Speaker
Description
Recent advancements in deep learning have significantly improved electrocardiogram analysis for early and accurate detection of cardiovascular diseases. Unlike traditional ECG interpretation methods, which depend heavily on expert judgment and are prone to variability, machine learning models automatically identify complex patterns within large ECG datasets, offering enhanced diagnostic accuracy. Convolutional neural networks and transformer-based architectures demonstrate superior sensitivity and specificity, facilitating real-time monitoring and continuous risk assessment through wearable technology.
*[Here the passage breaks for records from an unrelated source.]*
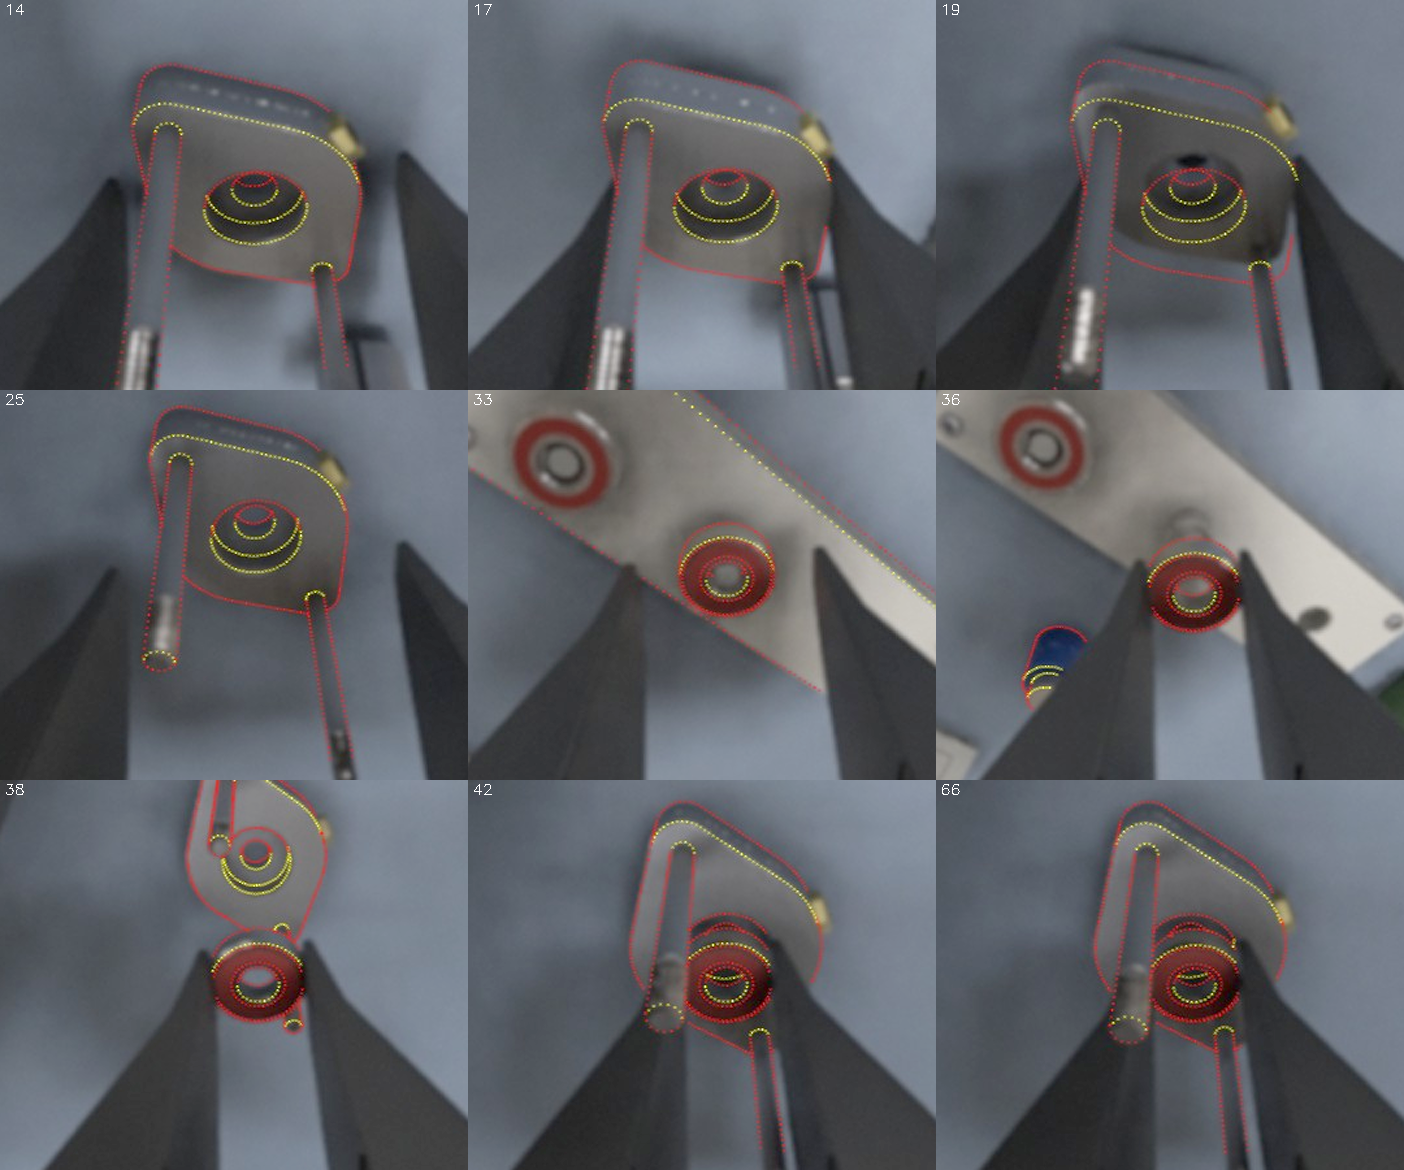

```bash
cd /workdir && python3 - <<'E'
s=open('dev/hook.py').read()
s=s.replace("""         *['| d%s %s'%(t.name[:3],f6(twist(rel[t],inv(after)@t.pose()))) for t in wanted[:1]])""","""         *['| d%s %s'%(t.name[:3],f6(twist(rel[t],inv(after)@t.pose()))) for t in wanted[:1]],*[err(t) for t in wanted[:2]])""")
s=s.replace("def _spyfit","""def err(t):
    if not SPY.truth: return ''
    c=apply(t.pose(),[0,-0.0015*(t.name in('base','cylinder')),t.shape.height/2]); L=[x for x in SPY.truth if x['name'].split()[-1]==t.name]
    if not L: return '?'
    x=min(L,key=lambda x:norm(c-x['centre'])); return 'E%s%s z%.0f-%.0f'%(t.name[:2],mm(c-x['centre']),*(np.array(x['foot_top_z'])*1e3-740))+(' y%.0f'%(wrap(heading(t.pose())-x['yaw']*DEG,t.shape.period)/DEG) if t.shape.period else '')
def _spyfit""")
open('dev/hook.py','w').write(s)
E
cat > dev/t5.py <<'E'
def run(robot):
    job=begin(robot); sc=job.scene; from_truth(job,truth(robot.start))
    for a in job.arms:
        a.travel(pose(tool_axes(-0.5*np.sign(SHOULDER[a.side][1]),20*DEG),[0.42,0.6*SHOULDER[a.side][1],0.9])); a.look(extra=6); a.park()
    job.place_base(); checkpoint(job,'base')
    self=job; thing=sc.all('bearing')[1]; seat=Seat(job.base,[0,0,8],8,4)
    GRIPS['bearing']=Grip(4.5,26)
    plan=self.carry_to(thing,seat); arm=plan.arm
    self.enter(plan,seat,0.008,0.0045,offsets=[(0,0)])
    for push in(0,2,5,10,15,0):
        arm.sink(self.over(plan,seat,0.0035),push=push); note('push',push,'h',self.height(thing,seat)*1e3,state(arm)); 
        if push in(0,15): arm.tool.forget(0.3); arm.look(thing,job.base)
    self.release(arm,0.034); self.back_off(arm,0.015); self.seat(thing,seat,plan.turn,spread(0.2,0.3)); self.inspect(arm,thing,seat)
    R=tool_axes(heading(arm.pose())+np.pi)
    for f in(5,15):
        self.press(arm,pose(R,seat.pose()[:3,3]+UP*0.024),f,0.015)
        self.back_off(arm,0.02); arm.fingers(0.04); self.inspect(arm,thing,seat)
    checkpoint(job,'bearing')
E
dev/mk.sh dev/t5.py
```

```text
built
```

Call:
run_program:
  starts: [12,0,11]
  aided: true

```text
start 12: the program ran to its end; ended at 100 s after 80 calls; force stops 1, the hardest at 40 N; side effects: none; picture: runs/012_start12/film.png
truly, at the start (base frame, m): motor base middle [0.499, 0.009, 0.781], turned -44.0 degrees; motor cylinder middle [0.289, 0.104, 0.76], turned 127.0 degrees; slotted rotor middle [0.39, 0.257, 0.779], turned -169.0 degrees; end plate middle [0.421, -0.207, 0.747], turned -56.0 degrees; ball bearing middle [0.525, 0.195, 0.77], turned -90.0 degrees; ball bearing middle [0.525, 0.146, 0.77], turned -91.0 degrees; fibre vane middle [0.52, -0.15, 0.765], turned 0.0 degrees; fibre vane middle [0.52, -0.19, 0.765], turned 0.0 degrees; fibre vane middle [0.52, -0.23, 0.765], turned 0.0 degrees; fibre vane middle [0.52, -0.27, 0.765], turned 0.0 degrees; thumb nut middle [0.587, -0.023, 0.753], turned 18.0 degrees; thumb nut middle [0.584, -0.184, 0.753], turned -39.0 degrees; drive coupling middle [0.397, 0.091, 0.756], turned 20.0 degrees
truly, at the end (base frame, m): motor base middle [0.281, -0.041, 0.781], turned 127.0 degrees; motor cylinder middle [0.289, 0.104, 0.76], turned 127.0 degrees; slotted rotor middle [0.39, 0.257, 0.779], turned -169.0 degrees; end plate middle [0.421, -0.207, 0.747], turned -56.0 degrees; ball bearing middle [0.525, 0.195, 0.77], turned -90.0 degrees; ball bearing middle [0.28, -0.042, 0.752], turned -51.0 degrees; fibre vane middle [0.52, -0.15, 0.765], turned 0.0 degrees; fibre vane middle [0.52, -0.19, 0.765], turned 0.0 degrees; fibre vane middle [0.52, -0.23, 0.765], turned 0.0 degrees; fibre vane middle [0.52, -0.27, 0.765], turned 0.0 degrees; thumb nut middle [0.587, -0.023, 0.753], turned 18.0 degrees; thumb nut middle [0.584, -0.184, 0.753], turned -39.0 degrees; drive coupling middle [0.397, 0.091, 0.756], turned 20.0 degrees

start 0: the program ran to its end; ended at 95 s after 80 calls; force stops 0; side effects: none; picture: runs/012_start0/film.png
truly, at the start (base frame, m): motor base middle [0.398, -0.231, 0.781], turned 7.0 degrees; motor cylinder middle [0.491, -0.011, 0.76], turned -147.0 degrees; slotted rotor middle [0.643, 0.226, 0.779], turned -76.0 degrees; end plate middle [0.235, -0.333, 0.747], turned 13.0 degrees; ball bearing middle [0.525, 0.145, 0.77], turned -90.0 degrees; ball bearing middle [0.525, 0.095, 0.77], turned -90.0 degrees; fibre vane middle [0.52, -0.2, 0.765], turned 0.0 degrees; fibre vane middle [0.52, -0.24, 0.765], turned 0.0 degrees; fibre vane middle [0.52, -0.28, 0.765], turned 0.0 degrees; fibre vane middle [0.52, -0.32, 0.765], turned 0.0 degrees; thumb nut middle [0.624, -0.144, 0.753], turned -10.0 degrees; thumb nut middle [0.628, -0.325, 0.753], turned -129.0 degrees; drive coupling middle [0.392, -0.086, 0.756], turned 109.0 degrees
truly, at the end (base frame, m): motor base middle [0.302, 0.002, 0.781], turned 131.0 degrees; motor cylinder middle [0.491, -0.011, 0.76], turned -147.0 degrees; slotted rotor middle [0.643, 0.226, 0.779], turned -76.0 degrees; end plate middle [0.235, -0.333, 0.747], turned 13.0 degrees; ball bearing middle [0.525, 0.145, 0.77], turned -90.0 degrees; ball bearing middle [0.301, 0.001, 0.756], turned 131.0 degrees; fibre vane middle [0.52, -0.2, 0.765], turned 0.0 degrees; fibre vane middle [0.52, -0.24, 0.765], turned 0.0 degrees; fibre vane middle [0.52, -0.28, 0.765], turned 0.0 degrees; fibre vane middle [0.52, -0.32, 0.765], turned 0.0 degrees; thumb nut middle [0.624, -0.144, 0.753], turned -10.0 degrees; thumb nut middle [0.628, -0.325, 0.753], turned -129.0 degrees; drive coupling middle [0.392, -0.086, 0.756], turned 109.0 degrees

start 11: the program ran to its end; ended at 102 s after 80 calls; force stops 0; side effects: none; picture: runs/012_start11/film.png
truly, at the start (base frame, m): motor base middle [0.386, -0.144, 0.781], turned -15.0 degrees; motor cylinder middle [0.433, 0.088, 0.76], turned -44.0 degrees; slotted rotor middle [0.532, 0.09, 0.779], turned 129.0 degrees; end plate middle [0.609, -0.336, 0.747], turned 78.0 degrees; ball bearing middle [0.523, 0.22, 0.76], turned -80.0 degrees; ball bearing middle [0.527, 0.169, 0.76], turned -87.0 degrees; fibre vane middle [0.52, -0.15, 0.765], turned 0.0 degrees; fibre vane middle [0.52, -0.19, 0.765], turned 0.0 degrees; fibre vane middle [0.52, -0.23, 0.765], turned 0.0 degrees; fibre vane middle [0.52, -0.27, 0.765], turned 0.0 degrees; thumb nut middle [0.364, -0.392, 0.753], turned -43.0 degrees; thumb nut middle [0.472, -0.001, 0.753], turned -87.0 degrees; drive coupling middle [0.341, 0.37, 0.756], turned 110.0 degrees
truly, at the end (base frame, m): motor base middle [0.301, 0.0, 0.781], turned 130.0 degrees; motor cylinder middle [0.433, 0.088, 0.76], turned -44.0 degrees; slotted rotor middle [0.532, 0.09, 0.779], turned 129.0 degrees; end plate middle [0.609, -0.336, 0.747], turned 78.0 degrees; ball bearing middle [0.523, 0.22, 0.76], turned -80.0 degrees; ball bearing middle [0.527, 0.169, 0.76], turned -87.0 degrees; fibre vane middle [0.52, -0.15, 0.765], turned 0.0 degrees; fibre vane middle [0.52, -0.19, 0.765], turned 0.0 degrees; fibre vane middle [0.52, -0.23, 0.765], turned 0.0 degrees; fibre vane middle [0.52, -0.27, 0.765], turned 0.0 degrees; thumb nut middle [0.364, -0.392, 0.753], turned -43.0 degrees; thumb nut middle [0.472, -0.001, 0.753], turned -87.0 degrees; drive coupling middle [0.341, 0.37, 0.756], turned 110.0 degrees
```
Machine learning effectively addresses ECG signal challenges, including noise reduction and variability management, by automatically extracting relevant clinical features. Explainability techniques further enhance clinical interpretability and trust among healthcare providers. Additionally, the adoption of federated learning in ECG analysis allows collaborative model training across distributed data sources, ensuring patient privacy and improved model generalization across different clinics and devices.
We propose an end-to-end deep neural network-based tool specifically designed for cardiovascular disease detection, integrating advanced preprocessing techniques, deep feature extraction, and robust classification algorithms. The proposed solution demonstrates high diagnostic accuracy validated across diverse patient cohorts and varied clinical settings. Furthermore, it includes intuitive visualization and interpretability modules, enabling clinicians to clearly understand model predictions. This comprehensive tool is designed for seamless integration into clinical workflows, enhancing efficiency, enabling timely clinical decisions, and contributing to improved patient outcomes.